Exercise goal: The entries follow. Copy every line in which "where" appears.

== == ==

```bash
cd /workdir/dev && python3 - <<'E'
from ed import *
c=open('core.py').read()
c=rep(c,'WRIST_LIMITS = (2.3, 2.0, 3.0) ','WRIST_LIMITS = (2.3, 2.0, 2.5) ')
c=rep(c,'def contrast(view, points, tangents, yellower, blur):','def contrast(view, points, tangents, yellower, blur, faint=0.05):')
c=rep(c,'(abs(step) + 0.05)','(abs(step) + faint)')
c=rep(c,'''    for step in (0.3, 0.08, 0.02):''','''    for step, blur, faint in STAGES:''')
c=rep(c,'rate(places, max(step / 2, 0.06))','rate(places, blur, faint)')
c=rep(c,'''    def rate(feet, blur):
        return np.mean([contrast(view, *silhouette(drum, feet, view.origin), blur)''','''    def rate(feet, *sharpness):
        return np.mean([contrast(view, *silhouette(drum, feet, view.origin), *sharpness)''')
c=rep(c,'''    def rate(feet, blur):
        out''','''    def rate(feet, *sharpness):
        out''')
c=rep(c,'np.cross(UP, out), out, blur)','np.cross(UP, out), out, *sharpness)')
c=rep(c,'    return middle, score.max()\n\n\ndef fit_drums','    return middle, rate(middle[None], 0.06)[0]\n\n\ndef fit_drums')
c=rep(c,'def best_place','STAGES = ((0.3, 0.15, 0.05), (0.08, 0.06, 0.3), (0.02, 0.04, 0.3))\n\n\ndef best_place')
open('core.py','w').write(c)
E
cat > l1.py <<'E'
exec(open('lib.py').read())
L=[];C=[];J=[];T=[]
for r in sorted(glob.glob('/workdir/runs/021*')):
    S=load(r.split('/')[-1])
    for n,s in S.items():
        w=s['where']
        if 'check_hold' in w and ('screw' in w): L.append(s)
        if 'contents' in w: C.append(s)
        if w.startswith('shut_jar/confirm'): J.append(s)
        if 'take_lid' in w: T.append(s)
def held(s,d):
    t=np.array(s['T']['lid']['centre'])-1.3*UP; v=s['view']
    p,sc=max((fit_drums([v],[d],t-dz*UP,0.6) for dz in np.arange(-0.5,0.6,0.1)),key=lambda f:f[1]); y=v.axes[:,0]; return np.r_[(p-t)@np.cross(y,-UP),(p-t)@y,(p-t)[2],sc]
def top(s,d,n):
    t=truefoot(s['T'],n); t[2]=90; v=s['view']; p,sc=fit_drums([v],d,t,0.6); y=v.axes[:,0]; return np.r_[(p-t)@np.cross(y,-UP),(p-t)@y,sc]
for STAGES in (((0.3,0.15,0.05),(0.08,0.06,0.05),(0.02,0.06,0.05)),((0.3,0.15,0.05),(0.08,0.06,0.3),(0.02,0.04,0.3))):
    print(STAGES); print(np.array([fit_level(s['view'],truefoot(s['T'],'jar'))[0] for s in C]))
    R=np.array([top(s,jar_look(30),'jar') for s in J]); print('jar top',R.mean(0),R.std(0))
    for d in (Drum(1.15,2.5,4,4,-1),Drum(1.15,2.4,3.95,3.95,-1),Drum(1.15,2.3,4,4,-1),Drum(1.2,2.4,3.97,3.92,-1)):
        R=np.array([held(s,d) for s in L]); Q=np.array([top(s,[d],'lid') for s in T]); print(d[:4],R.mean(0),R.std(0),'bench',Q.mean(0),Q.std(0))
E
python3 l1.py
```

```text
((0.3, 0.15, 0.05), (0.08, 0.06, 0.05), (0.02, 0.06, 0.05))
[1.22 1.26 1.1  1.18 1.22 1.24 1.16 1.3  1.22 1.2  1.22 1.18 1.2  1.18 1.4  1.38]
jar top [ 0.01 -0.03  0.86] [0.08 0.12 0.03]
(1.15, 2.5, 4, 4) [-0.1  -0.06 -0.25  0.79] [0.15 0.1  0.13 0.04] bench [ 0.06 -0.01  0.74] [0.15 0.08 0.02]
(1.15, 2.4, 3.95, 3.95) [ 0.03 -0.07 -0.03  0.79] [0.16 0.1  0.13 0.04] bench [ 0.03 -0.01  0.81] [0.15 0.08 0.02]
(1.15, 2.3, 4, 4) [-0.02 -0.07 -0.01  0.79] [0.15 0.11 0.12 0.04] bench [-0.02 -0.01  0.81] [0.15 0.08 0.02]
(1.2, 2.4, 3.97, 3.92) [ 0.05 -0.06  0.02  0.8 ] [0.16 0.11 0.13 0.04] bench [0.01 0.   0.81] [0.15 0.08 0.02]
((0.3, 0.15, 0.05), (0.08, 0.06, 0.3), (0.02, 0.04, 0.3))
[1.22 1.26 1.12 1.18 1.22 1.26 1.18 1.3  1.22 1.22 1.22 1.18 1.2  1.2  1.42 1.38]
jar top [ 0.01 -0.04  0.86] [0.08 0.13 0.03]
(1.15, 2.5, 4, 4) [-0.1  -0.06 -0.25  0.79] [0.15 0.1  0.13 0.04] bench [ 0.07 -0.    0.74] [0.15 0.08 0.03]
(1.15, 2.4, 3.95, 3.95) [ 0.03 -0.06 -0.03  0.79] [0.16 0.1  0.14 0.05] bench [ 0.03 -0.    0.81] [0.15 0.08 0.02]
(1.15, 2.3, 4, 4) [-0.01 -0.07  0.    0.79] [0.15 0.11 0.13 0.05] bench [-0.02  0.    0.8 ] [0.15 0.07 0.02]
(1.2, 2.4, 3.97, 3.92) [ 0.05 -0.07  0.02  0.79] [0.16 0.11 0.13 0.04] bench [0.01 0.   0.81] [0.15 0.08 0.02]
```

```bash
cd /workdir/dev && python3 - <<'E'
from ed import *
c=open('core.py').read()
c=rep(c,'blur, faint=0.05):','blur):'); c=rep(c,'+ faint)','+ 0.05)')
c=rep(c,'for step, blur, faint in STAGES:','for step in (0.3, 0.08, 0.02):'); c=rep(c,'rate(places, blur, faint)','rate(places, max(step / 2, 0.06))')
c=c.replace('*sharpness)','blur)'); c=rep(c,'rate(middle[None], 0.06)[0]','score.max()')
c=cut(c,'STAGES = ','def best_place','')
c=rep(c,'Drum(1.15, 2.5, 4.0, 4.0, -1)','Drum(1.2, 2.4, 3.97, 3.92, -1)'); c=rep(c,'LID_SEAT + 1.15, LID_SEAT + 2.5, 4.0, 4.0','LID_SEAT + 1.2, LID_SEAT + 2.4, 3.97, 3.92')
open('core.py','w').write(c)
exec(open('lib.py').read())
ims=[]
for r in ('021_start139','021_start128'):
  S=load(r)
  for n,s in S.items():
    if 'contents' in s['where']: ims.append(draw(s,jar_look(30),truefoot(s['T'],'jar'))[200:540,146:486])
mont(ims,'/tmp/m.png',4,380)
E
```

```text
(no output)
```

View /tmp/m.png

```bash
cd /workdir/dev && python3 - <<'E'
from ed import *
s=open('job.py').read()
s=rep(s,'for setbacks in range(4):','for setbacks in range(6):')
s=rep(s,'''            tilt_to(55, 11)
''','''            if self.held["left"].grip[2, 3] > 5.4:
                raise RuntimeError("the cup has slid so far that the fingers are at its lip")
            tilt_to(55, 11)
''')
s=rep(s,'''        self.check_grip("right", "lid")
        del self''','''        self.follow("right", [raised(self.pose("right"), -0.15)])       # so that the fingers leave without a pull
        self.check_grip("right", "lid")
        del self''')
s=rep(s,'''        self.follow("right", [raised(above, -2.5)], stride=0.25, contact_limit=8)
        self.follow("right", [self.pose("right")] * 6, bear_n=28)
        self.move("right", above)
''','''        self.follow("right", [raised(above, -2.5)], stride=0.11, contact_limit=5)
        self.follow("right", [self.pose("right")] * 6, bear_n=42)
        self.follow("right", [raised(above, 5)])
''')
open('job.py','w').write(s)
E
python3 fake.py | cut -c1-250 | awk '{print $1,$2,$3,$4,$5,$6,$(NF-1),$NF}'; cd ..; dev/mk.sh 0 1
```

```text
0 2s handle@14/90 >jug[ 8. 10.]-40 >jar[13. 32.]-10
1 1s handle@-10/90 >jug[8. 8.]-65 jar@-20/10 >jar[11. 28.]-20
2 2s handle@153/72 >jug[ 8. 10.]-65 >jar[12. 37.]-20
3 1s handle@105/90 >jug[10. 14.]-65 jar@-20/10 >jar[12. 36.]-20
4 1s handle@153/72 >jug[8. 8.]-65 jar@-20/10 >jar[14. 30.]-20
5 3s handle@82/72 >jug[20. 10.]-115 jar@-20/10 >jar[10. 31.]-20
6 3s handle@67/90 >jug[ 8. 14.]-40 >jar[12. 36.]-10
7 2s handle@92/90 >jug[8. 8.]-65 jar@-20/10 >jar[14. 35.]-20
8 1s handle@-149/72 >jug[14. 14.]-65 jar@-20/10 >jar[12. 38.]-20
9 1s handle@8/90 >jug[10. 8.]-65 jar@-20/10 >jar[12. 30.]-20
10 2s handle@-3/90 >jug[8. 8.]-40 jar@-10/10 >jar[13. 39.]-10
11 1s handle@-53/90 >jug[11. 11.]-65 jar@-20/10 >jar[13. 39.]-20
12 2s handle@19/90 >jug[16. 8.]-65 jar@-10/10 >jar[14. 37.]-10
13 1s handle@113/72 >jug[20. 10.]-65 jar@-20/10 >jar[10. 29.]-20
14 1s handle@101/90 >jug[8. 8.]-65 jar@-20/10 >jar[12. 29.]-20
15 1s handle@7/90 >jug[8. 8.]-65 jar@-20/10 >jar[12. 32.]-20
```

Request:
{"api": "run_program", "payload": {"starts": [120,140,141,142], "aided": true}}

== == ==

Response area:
        w=s['where']
    if 'contents' in s['where']: ims.append(draw(s,jar_look(30),truefoot(s['T'],'jar'))[200:540,146:486])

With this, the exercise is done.